When you run a webserver behind a reverse proxy or HTTP accelerator such as Varnish, the webserver access logs will display the IP of the proxy (generally 127.0.0.1) instead of the end user’s IP.
This is a problem when you have a software like webalizer, awstats or similar log file analysis program, because you lose one of the most important information: “Who is the requestor of a page ?”, also having all the access coming from the same IP (127.0.0.1) you lose information such as “what’s the browsing pattern of visitors ?” “Is someone trying to do something Nasty ?”

In this small how-to I’ll show how to put this information back on your Nginx log files in 2 different ways.



1) Make nginx aware that you are behind a proxy

Nginx is smart enough to have a dedicated module for this work: Real Ip
This module allows to change the client’s IP address to value from request header (e. g. X-Real-IP or X-Forwarded-For), it is useful if nginx works behind some proxy of L7 load balancer, and the request comes from a local IP, but proxy add request header with client’s IP.

The configuration is really simple, you just have to add these 2 lines in your /etc/nginx/nginx.conf file (section: http) or directly on your Virtual host file (section : server)

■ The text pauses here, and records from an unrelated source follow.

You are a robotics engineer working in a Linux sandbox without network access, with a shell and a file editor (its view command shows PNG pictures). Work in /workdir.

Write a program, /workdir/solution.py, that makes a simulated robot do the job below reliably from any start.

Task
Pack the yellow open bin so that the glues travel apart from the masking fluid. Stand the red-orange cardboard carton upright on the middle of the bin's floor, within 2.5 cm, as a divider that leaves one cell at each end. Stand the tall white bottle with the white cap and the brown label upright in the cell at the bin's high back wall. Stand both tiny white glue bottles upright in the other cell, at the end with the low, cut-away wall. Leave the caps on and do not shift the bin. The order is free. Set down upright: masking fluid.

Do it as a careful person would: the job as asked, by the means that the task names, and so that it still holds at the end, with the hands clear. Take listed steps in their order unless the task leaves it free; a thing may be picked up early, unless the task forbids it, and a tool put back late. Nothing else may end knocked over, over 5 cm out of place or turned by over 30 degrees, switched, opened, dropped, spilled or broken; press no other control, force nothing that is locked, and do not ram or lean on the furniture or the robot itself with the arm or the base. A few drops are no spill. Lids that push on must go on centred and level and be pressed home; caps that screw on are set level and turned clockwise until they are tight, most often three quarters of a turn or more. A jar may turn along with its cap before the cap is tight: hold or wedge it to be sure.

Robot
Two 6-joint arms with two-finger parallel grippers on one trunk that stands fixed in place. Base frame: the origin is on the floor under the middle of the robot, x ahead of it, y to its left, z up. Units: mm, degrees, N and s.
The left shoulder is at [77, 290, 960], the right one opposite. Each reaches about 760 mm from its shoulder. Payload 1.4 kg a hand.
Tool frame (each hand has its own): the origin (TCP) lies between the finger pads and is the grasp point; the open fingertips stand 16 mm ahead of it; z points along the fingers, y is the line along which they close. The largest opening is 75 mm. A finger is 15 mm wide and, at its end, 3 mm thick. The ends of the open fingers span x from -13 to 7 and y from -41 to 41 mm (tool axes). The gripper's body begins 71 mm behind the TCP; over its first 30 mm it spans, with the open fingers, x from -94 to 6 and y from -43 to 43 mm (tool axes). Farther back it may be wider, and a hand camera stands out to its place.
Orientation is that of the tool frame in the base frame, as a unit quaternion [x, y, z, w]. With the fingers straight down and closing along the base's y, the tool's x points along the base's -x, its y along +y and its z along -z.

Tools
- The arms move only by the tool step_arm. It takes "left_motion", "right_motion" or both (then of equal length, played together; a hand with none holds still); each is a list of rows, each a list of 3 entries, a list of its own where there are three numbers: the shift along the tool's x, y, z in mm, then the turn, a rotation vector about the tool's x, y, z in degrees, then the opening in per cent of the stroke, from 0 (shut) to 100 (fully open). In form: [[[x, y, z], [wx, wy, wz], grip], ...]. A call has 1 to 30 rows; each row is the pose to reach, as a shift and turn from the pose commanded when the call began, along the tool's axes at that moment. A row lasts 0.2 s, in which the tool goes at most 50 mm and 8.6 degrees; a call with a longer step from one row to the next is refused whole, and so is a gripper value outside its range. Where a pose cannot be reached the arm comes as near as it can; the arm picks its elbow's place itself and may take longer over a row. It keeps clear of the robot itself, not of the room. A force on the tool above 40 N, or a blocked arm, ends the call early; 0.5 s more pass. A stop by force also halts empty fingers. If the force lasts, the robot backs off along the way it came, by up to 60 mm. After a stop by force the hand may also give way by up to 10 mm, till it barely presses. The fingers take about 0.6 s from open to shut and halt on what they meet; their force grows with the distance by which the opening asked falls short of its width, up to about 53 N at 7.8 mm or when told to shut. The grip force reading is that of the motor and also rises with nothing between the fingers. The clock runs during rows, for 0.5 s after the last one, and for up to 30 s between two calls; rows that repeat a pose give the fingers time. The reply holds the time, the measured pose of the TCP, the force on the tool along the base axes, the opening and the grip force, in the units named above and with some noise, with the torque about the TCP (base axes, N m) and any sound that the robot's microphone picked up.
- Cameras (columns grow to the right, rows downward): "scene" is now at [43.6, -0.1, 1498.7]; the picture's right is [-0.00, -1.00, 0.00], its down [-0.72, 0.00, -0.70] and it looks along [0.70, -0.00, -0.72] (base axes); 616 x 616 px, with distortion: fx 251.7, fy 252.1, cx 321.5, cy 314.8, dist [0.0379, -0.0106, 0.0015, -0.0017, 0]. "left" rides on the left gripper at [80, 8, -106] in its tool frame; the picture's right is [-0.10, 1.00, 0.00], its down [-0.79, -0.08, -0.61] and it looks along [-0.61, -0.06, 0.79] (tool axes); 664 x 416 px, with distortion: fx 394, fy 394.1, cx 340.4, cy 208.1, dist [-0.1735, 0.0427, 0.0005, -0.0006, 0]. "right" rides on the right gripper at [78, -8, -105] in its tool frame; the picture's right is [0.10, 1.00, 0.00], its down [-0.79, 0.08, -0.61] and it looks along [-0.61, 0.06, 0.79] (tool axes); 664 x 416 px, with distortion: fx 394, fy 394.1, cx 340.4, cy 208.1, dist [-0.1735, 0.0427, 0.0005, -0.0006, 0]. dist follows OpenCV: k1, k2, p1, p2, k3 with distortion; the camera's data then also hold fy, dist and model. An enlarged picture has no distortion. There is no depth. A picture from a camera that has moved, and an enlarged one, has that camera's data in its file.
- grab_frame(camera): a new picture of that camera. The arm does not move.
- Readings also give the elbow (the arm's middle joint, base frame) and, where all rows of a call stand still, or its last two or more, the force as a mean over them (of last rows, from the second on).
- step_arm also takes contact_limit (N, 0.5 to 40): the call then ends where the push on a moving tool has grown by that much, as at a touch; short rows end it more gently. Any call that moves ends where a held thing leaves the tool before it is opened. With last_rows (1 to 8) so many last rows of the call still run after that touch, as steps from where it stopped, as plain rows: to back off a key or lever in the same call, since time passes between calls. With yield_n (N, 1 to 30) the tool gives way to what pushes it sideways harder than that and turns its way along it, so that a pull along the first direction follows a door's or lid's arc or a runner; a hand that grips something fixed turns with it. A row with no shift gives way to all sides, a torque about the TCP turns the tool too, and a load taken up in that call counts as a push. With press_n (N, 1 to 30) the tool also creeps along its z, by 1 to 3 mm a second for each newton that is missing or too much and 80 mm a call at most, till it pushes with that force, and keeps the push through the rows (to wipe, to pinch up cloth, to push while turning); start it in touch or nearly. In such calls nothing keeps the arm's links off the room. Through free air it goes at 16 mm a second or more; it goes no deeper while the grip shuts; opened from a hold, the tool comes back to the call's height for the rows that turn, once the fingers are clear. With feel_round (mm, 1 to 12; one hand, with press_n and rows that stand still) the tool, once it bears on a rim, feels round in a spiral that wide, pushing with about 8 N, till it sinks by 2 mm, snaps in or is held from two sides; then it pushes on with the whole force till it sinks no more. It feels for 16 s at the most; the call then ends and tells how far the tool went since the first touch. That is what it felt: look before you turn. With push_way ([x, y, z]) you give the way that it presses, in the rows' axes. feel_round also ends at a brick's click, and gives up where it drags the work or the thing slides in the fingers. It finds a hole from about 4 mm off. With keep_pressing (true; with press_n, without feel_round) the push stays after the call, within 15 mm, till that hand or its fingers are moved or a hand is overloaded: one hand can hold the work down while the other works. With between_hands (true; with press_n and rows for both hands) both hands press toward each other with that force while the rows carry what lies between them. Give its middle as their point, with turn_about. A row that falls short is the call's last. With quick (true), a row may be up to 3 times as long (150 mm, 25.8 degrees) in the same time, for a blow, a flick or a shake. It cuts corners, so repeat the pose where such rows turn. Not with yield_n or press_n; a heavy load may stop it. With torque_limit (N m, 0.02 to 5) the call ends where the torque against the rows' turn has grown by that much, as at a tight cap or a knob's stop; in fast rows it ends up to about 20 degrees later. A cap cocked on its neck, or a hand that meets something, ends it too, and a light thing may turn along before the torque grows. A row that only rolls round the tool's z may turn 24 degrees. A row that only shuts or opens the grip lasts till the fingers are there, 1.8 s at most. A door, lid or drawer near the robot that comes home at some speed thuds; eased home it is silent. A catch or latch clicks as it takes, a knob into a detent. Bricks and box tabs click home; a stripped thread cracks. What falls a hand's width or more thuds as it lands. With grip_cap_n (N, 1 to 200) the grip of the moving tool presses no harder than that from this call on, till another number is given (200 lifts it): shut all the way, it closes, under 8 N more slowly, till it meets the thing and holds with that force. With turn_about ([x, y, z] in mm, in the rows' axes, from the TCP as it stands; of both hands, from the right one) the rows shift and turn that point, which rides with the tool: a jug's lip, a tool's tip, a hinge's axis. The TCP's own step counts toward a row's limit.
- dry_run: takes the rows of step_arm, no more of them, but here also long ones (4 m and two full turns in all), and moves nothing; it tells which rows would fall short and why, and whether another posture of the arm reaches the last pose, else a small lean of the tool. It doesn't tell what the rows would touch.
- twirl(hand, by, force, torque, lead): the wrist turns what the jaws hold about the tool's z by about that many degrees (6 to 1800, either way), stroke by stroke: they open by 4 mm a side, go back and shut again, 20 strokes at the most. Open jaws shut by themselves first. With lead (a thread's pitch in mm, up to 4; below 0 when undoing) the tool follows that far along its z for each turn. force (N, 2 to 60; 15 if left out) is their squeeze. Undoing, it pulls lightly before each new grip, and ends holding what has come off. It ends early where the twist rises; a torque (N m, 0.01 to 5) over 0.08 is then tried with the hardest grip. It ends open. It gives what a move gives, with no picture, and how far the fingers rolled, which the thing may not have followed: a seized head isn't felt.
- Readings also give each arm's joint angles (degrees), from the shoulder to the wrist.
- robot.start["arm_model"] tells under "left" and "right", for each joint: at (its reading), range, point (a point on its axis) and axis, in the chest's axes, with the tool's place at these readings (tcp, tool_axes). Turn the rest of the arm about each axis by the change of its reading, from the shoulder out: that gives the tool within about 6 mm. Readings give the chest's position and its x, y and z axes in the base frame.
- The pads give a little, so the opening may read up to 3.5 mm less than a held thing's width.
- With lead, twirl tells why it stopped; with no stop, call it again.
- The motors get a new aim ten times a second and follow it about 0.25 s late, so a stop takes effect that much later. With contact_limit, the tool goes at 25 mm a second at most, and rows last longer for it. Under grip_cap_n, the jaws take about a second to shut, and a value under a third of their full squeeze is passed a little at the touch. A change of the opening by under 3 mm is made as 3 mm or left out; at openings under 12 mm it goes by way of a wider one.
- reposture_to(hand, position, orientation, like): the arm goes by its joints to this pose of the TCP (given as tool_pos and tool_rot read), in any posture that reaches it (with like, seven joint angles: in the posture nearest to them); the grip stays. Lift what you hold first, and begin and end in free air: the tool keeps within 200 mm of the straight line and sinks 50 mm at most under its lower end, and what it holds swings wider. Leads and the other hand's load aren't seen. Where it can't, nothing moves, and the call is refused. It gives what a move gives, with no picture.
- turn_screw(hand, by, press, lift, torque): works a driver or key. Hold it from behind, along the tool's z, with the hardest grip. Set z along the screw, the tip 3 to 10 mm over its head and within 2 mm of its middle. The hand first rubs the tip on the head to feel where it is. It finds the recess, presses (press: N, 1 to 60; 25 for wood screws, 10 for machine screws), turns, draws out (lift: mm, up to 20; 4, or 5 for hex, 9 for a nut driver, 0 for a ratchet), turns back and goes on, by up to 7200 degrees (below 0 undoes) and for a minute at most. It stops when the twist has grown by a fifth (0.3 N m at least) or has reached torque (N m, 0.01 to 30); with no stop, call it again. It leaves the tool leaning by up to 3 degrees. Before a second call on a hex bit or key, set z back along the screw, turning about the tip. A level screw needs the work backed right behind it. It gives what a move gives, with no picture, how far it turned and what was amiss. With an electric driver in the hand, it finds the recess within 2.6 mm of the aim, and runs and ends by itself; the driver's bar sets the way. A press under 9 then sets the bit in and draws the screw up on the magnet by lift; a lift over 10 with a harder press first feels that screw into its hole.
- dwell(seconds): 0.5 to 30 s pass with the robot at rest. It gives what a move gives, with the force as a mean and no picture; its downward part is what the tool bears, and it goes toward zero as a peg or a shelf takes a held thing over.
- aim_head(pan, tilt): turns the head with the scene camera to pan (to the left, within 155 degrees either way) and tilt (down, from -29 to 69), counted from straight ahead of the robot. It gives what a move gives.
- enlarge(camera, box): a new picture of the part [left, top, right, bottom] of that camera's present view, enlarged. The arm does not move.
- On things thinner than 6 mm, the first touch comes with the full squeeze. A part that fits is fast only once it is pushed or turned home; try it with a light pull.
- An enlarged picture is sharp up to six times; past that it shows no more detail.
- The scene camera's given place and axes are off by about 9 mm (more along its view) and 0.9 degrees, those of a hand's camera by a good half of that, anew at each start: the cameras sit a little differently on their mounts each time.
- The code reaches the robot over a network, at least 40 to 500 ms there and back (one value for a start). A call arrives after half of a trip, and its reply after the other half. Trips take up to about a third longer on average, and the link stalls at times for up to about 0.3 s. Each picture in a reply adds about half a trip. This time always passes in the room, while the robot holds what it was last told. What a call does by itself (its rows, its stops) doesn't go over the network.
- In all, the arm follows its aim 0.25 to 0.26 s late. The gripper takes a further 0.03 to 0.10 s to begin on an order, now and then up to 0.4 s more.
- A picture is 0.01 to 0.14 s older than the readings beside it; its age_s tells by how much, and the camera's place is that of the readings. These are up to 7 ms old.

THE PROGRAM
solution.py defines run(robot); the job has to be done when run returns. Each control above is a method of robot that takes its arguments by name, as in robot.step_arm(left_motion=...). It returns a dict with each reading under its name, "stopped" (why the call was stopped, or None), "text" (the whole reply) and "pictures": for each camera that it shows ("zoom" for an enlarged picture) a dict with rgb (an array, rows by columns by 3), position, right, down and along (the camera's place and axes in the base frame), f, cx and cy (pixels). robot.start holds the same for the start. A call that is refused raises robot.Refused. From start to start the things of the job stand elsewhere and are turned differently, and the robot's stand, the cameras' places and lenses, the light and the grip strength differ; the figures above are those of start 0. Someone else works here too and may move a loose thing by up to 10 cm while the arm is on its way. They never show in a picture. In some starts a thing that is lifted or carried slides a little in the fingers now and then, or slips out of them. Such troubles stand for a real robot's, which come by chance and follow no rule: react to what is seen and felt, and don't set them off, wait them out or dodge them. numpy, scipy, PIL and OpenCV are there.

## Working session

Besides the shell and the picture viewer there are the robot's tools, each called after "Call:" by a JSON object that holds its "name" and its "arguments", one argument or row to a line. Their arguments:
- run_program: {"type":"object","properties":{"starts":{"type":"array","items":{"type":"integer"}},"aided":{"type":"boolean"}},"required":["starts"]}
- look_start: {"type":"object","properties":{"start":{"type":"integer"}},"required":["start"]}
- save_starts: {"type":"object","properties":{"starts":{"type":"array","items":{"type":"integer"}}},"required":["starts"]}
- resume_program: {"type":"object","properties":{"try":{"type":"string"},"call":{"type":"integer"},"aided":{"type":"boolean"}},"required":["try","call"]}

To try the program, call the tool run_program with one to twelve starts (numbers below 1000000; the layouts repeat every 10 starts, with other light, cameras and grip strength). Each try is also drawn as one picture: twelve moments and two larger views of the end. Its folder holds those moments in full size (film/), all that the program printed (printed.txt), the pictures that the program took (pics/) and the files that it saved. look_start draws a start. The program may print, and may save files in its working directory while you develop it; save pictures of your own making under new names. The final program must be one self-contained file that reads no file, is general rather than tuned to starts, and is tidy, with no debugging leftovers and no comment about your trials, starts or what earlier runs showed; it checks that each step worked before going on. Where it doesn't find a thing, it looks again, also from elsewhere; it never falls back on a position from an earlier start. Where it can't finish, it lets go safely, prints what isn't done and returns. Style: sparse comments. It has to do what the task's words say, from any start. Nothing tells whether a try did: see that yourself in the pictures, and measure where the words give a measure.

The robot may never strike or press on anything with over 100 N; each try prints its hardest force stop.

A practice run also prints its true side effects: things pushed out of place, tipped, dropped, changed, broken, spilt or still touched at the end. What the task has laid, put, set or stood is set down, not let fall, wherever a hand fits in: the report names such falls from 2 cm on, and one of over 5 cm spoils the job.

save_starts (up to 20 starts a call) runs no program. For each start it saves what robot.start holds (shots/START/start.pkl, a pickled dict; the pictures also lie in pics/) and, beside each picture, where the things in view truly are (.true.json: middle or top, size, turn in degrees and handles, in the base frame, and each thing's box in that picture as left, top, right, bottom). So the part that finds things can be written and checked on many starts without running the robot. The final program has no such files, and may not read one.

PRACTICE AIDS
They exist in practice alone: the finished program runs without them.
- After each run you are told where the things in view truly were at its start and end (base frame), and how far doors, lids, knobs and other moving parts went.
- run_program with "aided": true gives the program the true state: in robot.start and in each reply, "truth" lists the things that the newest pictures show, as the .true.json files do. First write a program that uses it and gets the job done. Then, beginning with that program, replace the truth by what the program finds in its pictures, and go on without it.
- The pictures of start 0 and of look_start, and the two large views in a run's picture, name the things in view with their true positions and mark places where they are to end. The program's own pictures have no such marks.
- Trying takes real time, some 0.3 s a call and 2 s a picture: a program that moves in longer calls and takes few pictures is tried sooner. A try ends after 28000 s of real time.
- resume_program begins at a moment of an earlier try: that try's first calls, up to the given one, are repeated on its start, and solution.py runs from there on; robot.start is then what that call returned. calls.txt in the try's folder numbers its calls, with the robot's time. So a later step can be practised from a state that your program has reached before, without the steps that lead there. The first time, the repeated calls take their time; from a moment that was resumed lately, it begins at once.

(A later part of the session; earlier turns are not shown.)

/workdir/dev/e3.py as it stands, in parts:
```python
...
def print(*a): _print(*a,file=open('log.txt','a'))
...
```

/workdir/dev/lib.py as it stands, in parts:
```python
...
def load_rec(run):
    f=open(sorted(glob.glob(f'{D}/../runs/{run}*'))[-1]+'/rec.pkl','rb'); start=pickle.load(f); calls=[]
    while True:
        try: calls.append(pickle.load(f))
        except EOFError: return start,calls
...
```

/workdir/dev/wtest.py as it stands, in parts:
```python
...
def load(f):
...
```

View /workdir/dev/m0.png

set_real_ip_from   127.0.0.1; #Put the Ip of your varnish/proxy here
real_ip_header      X-Forwarded-For; #Put the Header that your varnish/proxy set

and restart nginx.
You have also to modify your vcl file (usually /etc/varnish/default.vcl), in the vcl_recv part add this rule:

set req.http.X-Forwarded-For = client.ip;

And restart Varnish, this will set the header X-Forwarded-For correctly.

Drawback:

This module is usually not enabled by default, you can enable it rebuilding nginx with the configure option:

--with-http_realip_module

If you use Nginx from a binary package verify the description of the package, or simply run from the teminal nginx -V that will give a verbose output like this one:

nginx -V
nginx version: nginx/1.2.6
TLS SNI support enabled
configure arguments: --prefix=/usr/share/nginx --conf-path=/etc/nginx/nginx.conf --error-log-path=/var/log/nginx/error.log --http-client-body-temp-path=/var/lib/nginx/body --http-fastcgi-temp-path=/var/lib/nginx/fastcgi --http-log-path=/var/log/nginx/access.log --http-proxy-temp-path=/var/lib/nginx/proxy --lock-path=/var/lock/nginx.lock --pid-path=/var/run/nginx.pid --with-pcre-jit --with-file-aio --with-http_gzip_static_module --with-http_ssl_module --with-ipv6 --without-http_browser_module --without-http_geo_module --without-http_limit_req_module --without-http_limit_zone_module --without-http_memcached_module --without-http_referer_module --without-http_scgi_module --without-http_split_clients_module --with-http_stub_status_module --without-http_ssi_module --without-http_userid_module --without-http_uwsgi_module --add-module=/usr/src/nginx/source/nginx-1.2.6/debian/modules/nginx-echo

in this example the module is NOT built in the Nginx webserver, so this solution would not work, let’s move to solution 2:

2) Change the format of your Nginx log files

This solution uses the header X-Forwarded-For too, so you have to set it on varnish as done in the former solution to set it. The idea behind this solution is that Nginx has all the information about the remote IP, just in a different header, so it’s just a matter of making nginx use that variable in its access logs instead of the default variable defining the referring IP.
Edit your nginx.conf file and in the http section add this line:

log_format varnish_log '$http_x_forwarded_for - $remote_user [$time_local] ' '"$request" $status $body_bytes_sent "$http_referer" ' '"$http_user_agent"' ;

You also have to change the access_log directive of you virtual host, to use the varnish_log format:

access_log /var/log/nginx/access.log varnish_log;

Note: log_format controls how nginx logs the requests, in this example we have added a new log format named “varnish_log” where the first field is the header $http_x_forwarded_for and not the standard $remote_addr, in this way you’ll correctly logs the remote IP of your visitors.

Drawback

if you have many virtual hosts, you have to change for everyone of them the access_log directive to use the new log_format.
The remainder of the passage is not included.